RiskCardio's high-risk patients - patients in the top quartile - were nearly seven times more likely to die of cardiovascular death when compared to the low-risk group in the bottom quartile. By comparison, patients identified as high risk by the most common existing risk metrics were only three times more likely to suffer an adverse event compared to their low-risk counterparts.
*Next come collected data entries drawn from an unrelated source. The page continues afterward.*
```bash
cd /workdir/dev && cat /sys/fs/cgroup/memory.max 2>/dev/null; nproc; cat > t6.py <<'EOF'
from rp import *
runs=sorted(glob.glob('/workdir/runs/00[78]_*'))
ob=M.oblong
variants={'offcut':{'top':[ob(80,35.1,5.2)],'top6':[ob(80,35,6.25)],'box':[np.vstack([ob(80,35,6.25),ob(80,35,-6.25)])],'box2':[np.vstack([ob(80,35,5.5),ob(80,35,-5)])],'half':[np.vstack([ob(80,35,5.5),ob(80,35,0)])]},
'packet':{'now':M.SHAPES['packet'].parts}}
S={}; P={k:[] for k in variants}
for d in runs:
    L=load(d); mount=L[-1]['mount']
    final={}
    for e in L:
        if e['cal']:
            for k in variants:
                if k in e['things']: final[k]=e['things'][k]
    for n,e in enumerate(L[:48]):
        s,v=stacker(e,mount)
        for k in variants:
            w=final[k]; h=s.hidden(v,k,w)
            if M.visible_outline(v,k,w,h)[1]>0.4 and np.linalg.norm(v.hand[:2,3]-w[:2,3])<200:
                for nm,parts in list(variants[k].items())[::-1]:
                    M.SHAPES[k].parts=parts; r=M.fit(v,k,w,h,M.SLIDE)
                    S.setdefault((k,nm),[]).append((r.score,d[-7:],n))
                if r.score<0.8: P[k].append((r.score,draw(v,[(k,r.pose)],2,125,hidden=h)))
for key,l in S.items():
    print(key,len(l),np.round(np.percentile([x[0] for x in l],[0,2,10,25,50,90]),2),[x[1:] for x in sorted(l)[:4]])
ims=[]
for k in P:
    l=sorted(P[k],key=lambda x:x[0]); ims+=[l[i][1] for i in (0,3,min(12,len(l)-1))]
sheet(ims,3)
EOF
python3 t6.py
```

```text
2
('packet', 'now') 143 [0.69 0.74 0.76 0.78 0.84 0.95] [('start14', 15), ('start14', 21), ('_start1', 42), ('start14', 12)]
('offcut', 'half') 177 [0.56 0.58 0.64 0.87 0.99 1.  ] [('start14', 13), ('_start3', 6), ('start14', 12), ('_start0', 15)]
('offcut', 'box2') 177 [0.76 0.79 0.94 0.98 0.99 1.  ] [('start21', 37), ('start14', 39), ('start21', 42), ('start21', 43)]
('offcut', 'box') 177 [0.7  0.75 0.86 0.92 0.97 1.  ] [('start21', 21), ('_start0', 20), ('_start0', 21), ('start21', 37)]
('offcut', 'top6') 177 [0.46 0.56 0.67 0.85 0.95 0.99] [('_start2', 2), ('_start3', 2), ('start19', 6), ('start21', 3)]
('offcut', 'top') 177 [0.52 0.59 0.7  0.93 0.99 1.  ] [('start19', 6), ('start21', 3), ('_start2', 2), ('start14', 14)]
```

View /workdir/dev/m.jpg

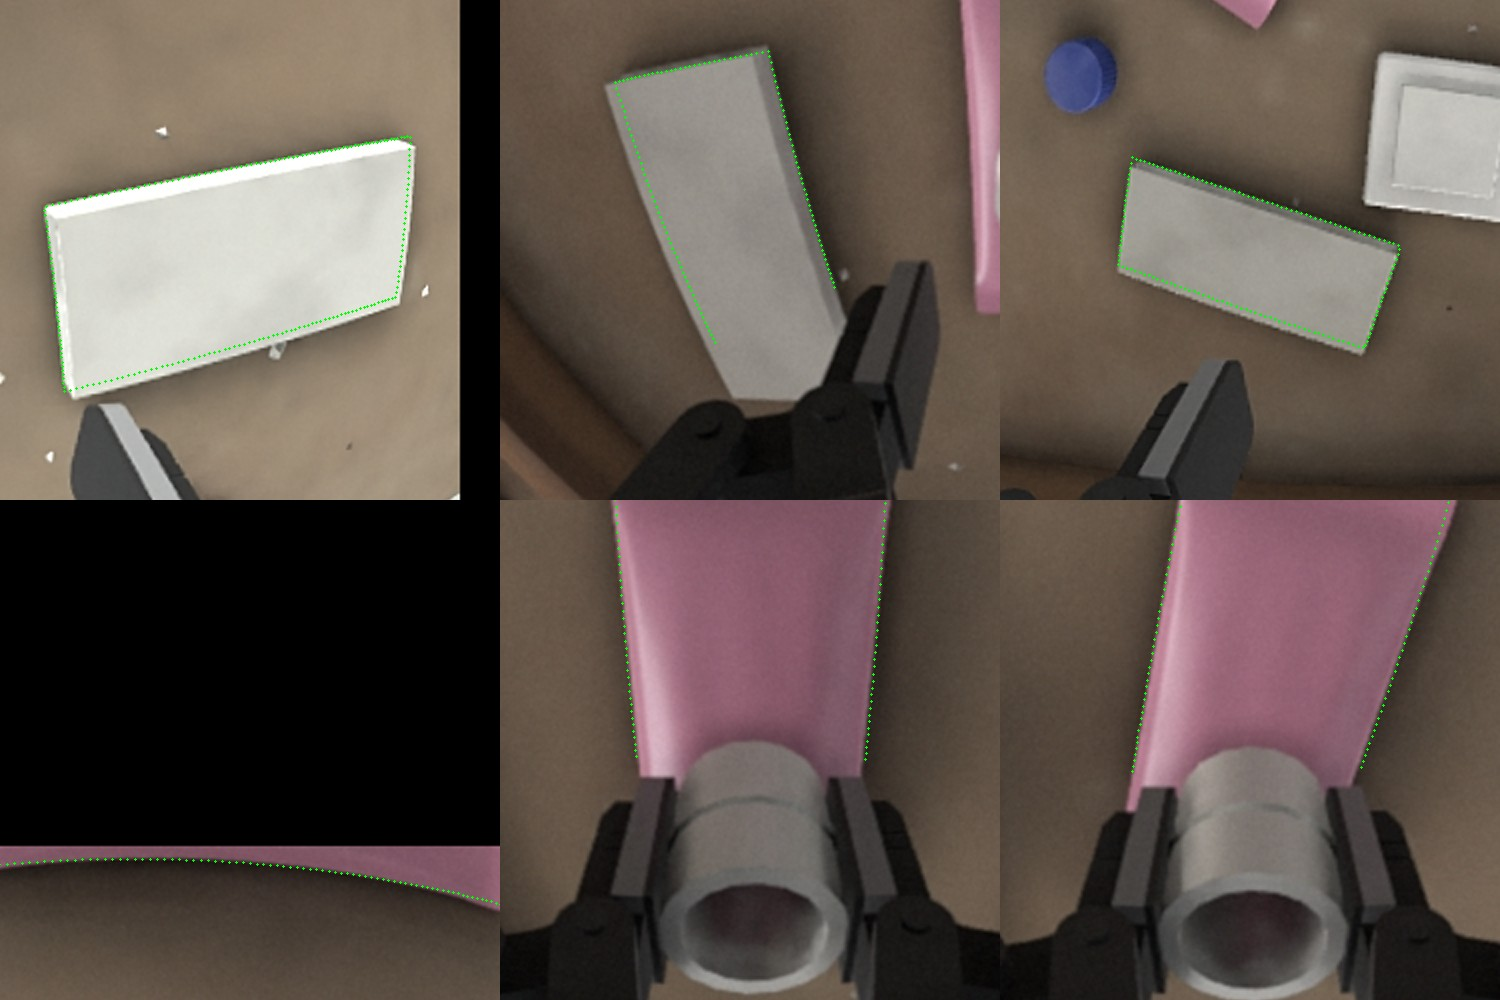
"We're looking at the data problem of how we can incorporate very long time series into risk scores, and the clinical problem of how we can help doctors identify patients at high risk after an acute coronary event," says Divya Shanmugam, lead author on a new paper about RiskCardio. "The intersection of machine learning and healthcare is replete with combinations like this -- a compelling computer science problem with potential real-world impact."

Risky Business

Previous machine learning models have attempted to get a handle on risk by either making use of external patient information like age or weight, or using knowledge and expertise specific to the system - (more broadly known as domain-specific knowledge) - to help their model select different features.

RiskCardio, however, uses just the patients' raw ECG signal -- with no additional information.

Say a patient checks into the hospital following an ACS. After intake, a physician would first estimate risk of cardiovascular death or heart attack using medical data and lengthy tests, and then choose a course of treatment.

RiskCardio aims to improve that first step of estimating risk. To do this, the system separates a patient's signal into sets of consecutive beats, with the idea that variability between adjacent beats is telling of downstream risk. The system was trained using data from a study of past patients.